Ricky E. Ferdinand, a Missouri prisoner, appeals the district court’s1 denial of
his 28 U.S.C. § 2254 petition. We affirm.
1
The Honorable Nanette K. Laughrey, United States District Judge for the
Western District of Missouri.
I.
On January 12, 1994, a jury found Ferdinand guilty of attempted forcible
sodomy, in violation of Mo. Rev. Stat. §§ 564.011.1 (attempt) and 566.060.1 (forcible
sodomy). He had committed the offense on August 5, 1992. Ferdinand was sentenced
to thirty years imprisonment, the minimum sentence for which he was eligible as a
persistent sexual offender, having been convicted in 1987 of forcible rape. See Mo.
Rev. Stat. § 558.018.3.
Ferdinand appealed to the Missouri Court of Appeals and moved for
postconviction relief in the trial court. The trial court denied his postconviction motion,
and Ferdinand appealed. The Missouri Court of Appeals consolidated the appeals and
affirmed both Ferdinand’s conviction and the denial of his postconviction motion in an
unpublished February 27, 1996, opinion. Ferdinand moved to recall the mandate,
alleging ineffective assistance of appellate counsel. The Missouri Court of Appeals
denied the motion without a written opinion on January 28, 1997.

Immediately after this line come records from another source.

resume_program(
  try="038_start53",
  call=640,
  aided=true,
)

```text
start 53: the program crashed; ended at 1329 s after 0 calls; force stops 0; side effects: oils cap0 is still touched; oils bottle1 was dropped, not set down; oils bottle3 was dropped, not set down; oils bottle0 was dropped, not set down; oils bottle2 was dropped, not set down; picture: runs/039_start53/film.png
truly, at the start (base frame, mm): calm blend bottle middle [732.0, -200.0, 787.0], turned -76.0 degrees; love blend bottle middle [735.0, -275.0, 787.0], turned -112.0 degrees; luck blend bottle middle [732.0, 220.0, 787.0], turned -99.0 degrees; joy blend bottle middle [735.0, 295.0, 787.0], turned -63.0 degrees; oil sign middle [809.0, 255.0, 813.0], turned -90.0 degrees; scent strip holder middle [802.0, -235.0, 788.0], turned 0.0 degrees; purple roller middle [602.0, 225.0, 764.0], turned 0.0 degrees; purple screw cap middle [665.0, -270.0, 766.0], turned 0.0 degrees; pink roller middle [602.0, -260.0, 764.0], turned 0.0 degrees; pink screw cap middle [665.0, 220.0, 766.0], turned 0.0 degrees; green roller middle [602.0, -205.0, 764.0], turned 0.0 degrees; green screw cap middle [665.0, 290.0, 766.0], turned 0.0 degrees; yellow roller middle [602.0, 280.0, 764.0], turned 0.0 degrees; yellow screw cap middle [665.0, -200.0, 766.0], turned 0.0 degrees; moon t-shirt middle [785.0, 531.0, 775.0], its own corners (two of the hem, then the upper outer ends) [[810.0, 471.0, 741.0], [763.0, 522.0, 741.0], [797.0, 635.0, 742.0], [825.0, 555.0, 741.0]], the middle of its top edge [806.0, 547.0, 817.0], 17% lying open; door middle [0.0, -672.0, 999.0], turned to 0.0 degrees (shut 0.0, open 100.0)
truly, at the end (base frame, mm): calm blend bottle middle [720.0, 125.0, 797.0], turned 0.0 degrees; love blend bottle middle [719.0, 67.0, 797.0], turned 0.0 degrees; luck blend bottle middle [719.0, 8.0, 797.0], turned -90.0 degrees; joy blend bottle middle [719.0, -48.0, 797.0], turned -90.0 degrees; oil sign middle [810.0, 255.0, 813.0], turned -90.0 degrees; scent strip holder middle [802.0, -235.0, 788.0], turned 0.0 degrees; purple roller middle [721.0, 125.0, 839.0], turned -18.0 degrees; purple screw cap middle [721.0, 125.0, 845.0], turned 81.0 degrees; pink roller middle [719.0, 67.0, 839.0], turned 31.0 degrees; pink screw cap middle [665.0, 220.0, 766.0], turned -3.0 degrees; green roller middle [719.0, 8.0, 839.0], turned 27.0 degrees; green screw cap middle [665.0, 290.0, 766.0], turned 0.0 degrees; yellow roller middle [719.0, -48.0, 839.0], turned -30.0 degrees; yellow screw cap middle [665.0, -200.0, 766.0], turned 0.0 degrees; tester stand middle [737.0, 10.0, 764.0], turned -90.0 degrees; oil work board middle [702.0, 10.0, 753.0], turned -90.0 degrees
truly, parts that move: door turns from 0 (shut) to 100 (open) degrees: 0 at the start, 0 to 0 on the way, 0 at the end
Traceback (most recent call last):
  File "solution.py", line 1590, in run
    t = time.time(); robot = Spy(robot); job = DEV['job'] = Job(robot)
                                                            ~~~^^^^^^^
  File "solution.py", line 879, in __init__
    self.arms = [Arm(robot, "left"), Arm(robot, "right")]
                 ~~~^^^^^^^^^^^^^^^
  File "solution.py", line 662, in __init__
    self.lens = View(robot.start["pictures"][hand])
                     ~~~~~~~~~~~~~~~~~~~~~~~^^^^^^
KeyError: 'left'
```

Ferdinand then filed this § 2254 petition alleging, among other things, ineffective
assistance of appellate counsel. The district court denied the petition, Ferdinand
appealed, and we granted a certificate of appealability on the following issue: “Was
direct appeal counsel ineffective in failing to raise sentencing reduction issues under
Mo. Rev. Stat. §§ 1.160, 566.060, including whether application of amended § 1.160
violated the Ex Post Facto Clause?”
II.
Ferdinand alleges that his state appellate counsel was ineffective for failing to
file a motion for resentencing with the Missouri Court of Appeals seeking relief based
on an amendment to the Missouri statute under which Ferdinand was convicted.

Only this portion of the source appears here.